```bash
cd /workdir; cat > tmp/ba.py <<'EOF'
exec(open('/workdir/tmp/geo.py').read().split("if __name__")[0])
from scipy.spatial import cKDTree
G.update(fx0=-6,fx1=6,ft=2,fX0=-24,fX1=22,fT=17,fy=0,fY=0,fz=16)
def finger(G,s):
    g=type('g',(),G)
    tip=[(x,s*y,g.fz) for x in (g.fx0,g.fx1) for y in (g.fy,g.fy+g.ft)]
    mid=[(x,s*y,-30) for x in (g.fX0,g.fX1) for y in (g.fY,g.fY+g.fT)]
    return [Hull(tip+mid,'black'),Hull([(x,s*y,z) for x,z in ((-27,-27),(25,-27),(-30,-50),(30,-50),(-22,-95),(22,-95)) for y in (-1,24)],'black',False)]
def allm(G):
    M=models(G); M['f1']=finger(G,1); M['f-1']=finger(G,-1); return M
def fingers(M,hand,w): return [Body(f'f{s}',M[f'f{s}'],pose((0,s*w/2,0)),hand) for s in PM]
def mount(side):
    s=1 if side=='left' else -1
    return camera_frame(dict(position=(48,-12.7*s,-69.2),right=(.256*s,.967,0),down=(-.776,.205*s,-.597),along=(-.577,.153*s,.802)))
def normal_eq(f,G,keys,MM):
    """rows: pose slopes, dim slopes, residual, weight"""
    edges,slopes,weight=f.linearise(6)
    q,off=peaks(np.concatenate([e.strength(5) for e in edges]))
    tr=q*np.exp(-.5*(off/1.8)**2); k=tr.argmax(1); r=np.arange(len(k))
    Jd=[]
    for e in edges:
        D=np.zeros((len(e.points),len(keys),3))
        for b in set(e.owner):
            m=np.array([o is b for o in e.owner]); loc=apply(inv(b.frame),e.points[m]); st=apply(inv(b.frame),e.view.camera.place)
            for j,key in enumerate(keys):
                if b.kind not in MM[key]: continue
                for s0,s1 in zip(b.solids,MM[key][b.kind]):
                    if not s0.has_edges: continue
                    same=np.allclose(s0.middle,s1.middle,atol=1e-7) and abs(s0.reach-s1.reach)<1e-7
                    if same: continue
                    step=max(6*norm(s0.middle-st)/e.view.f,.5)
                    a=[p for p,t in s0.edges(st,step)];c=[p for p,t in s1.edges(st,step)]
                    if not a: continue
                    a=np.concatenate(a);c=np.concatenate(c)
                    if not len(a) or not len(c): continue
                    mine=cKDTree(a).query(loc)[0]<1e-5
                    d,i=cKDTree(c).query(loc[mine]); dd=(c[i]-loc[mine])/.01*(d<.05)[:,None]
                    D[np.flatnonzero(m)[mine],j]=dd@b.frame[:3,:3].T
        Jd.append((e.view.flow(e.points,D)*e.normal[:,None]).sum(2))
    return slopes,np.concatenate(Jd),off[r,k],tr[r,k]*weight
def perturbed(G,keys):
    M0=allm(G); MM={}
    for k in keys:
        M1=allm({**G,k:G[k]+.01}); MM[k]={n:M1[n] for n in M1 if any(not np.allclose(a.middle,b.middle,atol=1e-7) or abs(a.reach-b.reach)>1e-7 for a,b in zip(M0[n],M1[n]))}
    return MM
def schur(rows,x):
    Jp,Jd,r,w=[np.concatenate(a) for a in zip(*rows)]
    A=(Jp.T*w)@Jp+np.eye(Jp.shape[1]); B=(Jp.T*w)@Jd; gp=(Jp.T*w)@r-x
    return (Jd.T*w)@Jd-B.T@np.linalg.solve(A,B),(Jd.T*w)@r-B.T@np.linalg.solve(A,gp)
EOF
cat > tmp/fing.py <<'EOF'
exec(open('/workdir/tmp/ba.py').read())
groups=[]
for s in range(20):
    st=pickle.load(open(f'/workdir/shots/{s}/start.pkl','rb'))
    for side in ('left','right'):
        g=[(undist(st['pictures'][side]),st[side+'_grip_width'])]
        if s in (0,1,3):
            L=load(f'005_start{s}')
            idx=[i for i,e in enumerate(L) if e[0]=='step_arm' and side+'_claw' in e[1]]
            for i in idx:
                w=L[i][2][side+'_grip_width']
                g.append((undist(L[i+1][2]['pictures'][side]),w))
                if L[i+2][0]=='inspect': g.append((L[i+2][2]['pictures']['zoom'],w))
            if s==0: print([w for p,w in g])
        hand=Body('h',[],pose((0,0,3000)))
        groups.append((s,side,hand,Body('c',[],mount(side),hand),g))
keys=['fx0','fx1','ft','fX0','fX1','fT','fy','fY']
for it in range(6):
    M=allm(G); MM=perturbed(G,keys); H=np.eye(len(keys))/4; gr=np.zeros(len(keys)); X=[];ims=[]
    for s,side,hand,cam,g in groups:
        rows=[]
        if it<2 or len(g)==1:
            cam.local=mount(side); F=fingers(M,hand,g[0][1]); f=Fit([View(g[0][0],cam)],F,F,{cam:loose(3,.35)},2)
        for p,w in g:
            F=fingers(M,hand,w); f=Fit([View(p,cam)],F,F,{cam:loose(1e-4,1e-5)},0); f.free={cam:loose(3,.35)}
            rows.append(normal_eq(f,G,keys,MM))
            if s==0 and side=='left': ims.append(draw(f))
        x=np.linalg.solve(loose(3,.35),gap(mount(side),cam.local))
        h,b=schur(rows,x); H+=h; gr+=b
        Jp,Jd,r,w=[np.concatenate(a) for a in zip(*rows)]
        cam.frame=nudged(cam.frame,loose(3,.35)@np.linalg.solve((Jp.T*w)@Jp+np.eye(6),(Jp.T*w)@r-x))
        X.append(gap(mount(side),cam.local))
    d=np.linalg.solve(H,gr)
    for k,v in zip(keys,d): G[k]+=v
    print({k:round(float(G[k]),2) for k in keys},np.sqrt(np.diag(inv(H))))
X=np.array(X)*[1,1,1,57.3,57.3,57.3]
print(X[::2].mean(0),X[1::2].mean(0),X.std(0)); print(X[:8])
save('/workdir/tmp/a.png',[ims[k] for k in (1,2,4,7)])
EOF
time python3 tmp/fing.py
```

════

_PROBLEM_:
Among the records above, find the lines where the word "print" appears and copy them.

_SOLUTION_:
            if s==0: print([w for p,w in g])
    print({k:round(float(G[k]),2) for k in keys},np.sqrt(np.diag(inv(H))))
print(X[::2].mean(0),X[1::2].mean(0),X.std(0)); print(X[:8])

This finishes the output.